ABSTRACT

Alexander Thomas and Stella Chess have had a lifelong professional interest in the study of individual differences in development. My own association with them coincided with the inception of the centerpiece of this interest, the New York Longitudinal Study (NYLS). As a medical student moonlighting as a research assistant, I had the great good fortune to participate, together with their collaborators, Herbert Birch and Sam Korn, in the development of methods of data collection and analysis that permitted the definition of individual differences in temperament. One of the most robust findings of this ongoing investigation of the developmental course of temperament organization in a sample of 133 children born to middle-class parents living in New York City and its surrounding suburbs during the mid-1950s is the association between the constellation of “difficult” temperamental attributes and the emergence of behavior disorder.
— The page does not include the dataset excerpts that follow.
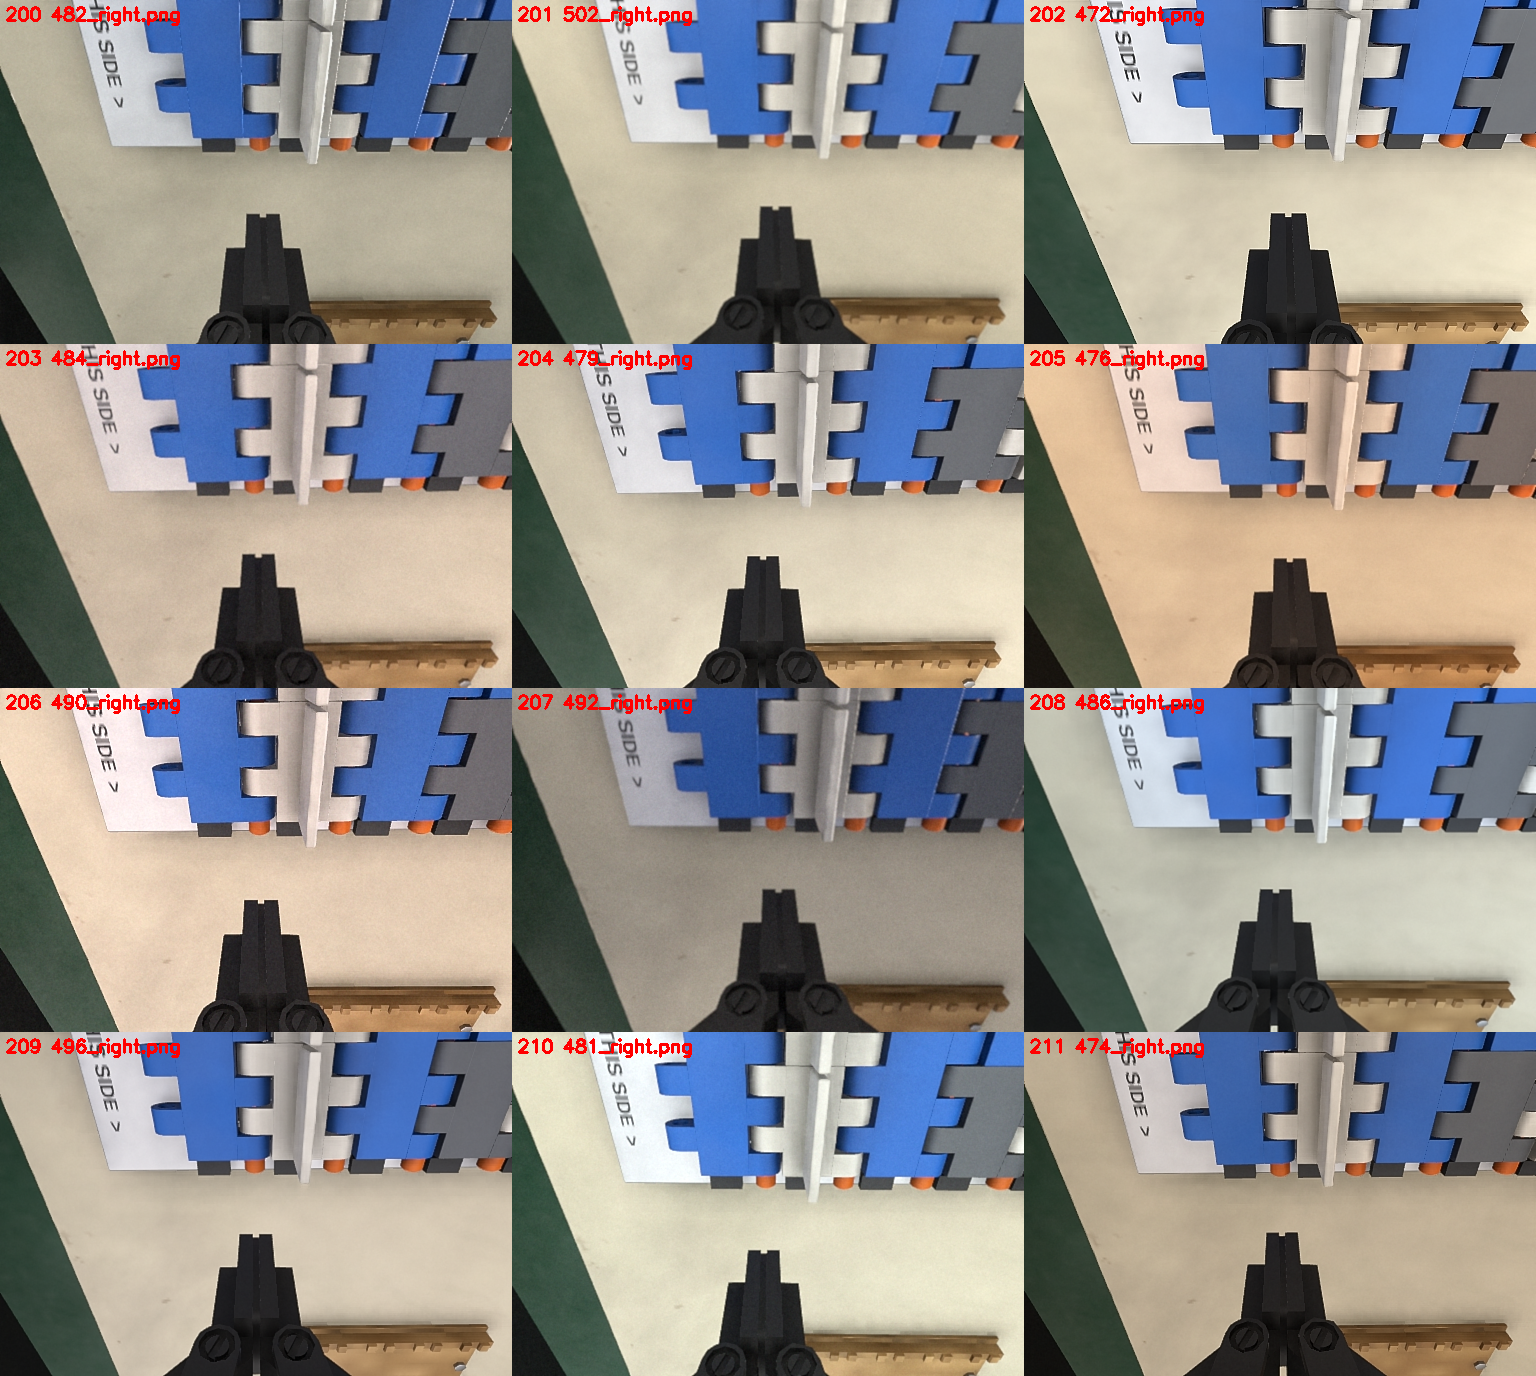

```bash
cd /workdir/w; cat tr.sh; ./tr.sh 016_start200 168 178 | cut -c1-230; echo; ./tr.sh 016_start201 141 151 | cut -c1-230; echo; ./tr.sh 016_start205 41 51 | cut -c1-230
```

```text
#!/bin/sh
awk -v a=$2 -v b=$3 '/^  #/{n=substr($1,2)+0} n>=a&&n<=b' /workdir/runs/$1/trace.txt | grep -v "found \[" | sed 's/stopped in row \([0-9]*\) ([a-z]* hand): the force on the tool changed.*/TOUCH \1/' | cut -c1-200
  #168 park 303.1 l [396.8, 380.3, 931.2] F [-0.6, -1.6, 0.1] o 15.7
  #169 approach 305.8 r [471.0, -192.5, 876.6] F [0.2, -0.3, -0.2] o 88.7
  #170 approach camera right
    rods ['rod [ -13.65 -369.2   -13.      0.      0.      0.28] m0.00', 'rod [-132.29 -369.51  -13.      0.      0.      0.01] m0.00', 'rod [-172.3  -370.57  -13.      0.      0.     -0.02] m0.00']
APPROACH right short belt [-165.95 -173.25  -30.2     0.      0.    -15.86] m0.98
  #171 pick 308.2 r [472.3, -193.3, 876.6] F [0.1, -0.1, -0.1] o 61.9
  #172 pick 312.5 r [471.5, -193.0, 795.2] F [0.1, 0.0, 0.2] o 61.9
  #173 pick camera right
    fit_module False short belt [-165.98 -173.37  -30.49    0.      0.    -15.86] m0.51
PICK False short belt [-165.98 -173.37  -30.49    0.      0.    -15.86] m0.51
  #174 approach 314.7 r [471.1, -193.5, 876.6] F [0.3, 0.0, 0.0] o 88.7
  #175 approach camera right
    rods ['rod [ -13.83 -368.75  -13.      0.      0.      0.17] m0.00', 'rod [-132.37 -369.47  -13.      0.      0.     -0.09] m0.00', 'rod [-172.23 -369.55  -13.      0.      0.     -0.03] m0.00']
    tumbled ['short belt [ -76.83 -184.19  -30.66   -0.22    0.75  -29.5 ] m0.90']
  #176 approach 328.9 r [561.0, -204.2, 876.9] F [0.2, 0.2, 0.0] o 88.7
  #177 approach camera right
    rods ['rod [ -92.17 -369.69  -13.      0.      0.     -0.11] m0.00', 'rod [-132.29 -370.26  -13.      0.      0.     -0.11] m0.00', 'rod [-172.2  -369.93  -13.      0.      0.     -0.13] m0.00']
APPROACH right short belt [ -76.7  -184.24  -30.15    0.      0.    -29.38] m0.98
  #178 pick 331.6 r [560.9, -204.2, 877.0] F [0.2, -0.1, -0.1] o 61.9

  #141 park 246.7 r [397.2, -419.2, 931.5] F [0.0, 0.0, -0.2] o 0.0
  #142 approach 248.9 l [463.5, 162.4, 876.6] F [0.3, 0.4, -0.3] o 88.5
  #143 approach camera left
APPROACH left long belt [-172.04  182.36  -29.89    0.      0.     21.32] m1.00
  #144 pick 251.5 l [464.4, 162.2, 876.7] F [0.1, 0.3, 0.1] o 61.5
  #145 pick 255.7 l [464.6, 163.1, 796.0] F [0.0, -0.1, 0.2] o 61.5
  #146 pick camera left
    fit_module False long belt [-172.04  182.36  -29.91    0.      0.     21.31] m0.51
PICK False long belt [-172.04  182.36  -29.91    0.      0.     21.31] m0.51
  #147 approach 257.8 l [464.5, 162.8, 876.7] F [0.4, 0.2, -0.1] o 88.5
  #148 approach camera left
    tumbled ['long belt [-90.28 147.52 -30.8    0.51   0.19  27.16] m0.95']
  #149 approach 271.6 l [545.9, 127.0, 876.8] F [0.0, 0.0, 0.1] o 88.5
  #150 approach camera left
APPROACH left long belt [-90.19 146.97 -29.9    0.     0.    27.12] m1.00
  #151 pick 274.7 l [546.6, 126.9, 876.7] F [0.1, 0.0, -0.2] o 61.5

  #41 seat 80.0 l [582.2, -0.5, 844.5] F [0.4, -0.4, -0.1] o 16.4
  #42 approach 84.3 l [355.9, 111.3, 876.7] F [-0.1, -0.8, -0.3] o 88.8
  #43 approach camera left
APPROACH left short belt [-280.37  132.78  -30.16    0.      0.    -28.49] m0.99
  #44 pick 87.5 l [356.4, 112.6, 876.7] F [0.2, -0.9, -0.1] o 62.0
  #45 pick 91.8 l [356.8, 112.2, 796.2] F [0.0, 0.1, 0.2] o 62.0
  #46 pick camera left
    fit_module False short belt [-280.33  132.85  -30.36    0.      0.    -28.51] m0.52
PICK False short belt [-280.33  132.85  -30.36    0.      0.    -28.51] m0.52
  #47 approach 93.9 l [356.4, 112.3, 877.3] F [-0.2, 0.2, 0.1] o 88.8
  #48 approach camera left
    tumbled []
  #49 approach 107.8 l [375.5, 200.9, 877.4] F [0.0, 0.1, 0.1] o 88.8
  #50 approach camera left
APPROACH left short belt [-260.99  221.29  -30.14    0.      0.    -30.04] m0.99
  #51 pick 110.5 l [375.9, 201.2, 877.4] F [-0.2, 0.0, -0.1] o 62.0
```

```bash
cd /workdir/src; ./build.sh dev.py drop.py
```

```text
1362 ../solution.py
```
The identification of “difficult” temperament as a condition of risk has had far-reaching implications for the understanding of the pathogenesis and treatment, as well as for the prevention, of psychopathology during childhood. Clinicians and researchers alike have sought to further clarify mechanisms that operate to enhance the deleterious consequences of “difficult temperament” or diminish its impact. Children born prematurely are also at increased risk of delayed, deviant, or disordered development—and it is particularly fitting that a selected review of factors involved in individual differences among low-birth-weight children be included in a collection of papers honoring Chess and Thomas's contributions to child development and child psychiatry.